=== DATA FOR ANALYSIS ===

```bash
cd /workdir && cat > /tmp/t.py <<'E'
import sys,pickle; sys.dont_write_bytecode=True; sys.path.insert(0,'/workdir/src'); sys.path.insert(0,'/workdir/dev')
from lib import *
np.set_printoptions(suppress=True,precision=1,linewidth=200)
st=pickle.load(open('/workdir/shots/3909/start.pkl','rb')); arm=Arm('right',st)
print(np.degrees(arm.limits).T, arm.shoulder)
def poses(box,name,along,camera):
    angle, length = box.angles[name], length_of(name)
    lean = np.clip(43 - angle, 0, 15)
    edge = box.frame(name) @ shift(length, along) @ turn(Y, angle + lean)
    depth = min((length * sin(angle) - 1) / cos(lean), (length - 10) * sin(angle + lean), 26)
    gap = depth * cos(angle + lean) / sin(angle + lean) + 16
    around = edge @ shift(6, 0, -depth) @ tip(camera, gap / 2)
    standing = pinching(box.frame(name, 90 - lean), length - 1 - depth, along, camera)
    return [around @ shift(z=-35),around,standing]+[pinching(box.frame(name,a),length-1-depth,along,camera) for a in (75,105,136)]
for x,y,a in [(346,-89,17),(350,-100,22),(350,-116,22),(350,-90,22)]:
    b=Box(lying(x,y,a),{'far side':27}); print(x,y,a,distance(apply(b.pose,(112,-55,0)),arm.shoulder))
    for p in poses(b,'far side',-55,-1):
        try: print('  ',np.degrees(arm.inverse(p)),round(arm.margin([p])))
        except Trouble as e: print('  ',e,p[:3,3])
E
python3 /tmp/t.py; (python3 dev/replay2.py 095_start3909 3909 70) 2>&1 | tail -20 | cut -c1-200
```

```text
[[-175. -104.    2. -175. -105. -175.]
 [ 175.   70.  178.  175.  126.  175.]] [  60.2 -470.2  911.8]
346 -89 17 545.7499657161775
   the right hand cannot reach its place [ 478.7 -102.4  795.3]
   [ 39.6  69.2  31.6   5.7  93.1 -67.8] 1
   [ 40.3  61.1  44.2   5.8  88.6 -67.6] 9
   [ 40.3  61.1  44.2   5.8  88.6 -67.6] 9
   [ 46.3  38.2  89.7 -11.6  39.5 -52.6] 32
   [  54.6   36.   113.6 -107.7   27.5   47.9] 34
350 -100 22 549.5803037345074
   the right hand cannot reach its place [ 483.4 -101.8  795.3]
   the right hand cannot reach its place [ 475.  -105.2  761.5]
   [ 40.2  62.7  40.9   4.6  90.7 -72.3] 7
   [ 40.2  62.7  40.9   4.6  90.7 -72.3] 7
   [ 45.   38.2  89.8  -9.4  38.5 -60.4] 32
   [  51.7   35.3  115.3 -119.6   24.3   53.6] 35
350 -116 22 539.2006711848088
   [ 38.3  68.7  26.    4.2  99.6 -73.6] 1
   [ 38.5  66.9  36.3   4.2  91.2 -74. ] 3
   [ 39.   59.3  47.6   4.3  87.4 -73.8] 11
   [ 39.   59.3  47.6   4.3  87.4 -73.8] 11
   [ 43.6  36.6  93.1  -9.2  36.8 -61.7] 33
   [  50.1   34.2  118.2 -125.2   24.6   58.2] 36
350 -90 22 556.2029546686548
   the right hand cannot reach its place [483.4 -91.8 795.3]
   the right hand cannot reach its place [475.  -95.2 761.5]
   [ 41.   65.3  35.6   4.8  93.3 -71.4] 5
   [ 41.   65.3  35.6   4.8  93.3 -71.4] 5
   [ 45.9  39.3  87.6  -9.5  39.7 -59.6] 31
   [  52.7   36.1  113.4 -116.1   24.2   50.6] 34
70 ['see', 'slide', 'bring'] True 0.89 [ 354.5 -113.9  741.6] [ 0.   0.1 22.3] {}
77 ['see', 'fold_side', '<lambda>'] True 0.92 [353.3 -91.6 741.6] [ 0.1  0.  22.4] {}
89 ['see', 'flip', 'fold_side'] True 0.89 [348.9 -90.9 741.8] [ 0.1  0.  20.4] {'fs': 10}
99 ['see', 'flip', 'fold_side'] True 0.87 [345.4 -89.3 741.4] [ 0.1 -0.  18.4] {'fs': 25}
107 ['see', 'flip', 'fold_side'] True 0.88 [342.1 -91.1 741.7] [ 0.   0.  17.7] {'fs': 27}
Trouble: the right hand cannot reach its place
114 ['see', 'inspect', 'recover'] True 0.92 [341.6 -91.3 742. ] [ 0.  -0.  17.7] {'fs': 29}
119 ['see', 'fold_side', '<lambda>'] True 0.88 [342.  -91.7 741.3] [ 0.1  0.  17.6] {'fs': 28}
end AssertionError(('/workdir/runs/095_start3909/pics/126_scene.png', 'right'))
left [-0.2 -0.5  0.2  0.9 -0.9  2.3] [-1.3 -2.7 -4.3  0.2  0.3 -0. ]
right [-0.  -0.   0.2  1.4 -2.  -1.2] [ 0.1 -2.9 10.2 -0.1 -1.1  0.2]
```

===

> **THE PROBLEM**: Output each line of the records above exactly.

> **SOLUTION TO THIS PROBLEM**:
```bash
cd /workdir && cat > /tmp/t.py <<'E'
import sys,pickle; sys.dont_write_bytecode=True; sys.path.insert(0,'/workdir/src'); sys.path.insert(0,'/workdir/dev')
from lib import *
np.set_printoptions(suppress=True,precision=1,linewidth=200)
st=pickle.load(open('/workdir/shots/3909/start.pkl','rb')); arm=Arm('right',st)
print(np.degrees(arm.limits).T, arm.shoulder)
def poses(box,name,along,camera):
    angle, length = box.angles[name], length_of(name)
    lean = np.clip(43 - angle, 0, 15)
    edge = box.frame(name) @ shift(length, along) @ turn(Y, angle + lean)
    depth = min((length * sin(angle) - 1) / cos(lean), (length - 10) * sin(angle + lean), 26)
    gap = depth * cos(angle + lean) / sin(angle + lean) + 16
    around = edge @ shift(6, 0, -depth) @ tip(camera, gap / 2)
    standing = pinching(box.frame(name, 90 - lean), length - 1 - depth, along, camera)
    return [around @ shift(z=-35),around,standing]+[pinching(box.frame(name,a),length-1-depth,along,camera) for a in (75,105,136)]
for x,y,a in [(346,-89,17),(350,-100,22),(350,-116,22),(350,-90,22)]:
    b=Box(lying(x,y,a),{'far side':27}); print(x,y,a,distance(apply(b.pose,(112,-55,0)),arm.shoulder))
    for p in poses(b,'far side',-55,-1):
        try: print('  ',np.degrees(arm.inverse(p)),round(arm.margin([p])))
        except Trouble as e: print('  ',e,p[:3,3])
E
python3 /tmp/t.py; (python3 dev/replay2.py 095_start3909 3909 70) 2>&1 | tail -20 | cut -c1-200
```

```text
[[-175. -104.    2. -175. -105. -175.]
 [ 175.   70.  178.  175.  126.  175.]] [  60.2 -470.2  911.8]
346 -89 17 545.7499657161775
   the right hand cannot reach its place [ 478.7 -102.4  795.3]
   [ 39.6  69.2  31.6   5.7  93.1 -67.8] 1
   [ 40.3  61.1  44.2   5.8  88.6 -67.6] 9
   [ 40.3  61.1  44.2   5.8  88.6 -67.6] 9
   [ 46.3  38.2  89.7 -11.6  39.5 -52.6] 32
   [  54.6   36.   113.6 -107.7   27.5   47.9] 34
350 -100 22 549.5803037345074
   the right hand cannot reach its place [ 483.4 -101.8  795.3]
   the right hand cannot reach its place [ 475.  -105.2  761.5]
   [ 40.2  62.7  40.9   4.6  90.7 -72.3] 7
   [ 40.2  62.7  40.9   4.6  90.7 -72.3] 7
   [ 45.   38.2  89.8  -9.4  38.5 -60.4] 32
   [  51.7   35.3  115.3 -119.6   24.3   53.6] 35
350 -116 22 539.2006711848088
   [ 38.3  68.7  26.    4.2  99.6 -73.6] 1
   [ 38.5  66.9  36.3   4.2  91.2 -74. ] 3
   [ 39.   59.3  47.6   4.3  87.4 -73.8] 11
   [ 39.   59.3  47.6   4.3  87.4 -73.8] 11
   [ 43.6  36.6  93.1  -9.2  36.8 -61.7] 33
   [  50.1   34.2  118.2 -125.2   24.6   58.2] 36
350 -90 22 556.2029546686548
   the right hand cannot reach its place [483.4 -91.8 795.3]
   the right hand cannot reach its place [475.  -95.2 761.5]
   [ 41.   65.3  35.6   4.8  93.3 -71.4] 5
   [ 41.   65.3  35.6   4.8  93.3 -71.4] 5
   [ 45.9  39.3  87.6  -9.5  39.7 -59.6] 31
   [  52.7   36.1  113.4 -116.1   24.2   50.6] 34
70 ['see', 'slide', 'bring'] True 0.89 [ 354.5 -113.9  741.6] [ 0.   0.1 22.3] {}
77 ['see', 'fold_side', '<lambda>'] True 0.92 [353.3 -91.6 741.6] [ 0.1  0.  22.4] {}
89 ['see', 'flip', 'fold_side'] True 0.89 [348.9 -90.9 741.8] [ 0.1  0.  20.4] {'fs': 10}
99 ['see', 'flip', 'fold_side'] True 0.87 [345.4 -89.3 741.4] [ 0.1 -0.  18.4] {'fs': 25}
107 ['see', 'flip', 'fold_side'] True 0.88 [342.1 -91.1 741.7] [ 0.   0.  17.7] {'fs': 27}
Trouble: the right hand cannot reach its place
114 ['see', 'inspect', 'recover'] True 0.92 [341.6 -91.3 742. ] [ 0.  -0.  17.7] {'fs': 29}
119 ['see', 'fold_side', '<lambda>'] True 0.88 [342.  -91.7 741.3] [ 0.1  0.  17.6] {'fs': 28}
end AssertionError(('/workdir/runs/095_start3909/pics/126_scene.png', 'right'))
left [-0.2 -0.5  0.2  0.9 -0.9  2.3] [-1.3 -2.7 -4.3  0.2  0.3 -0. ]
right [-0.  -0.   0.2  1.4 -2.  -1.2] [ 0.1 -2.9 10.2 -0.1 -1.1  0.2]
```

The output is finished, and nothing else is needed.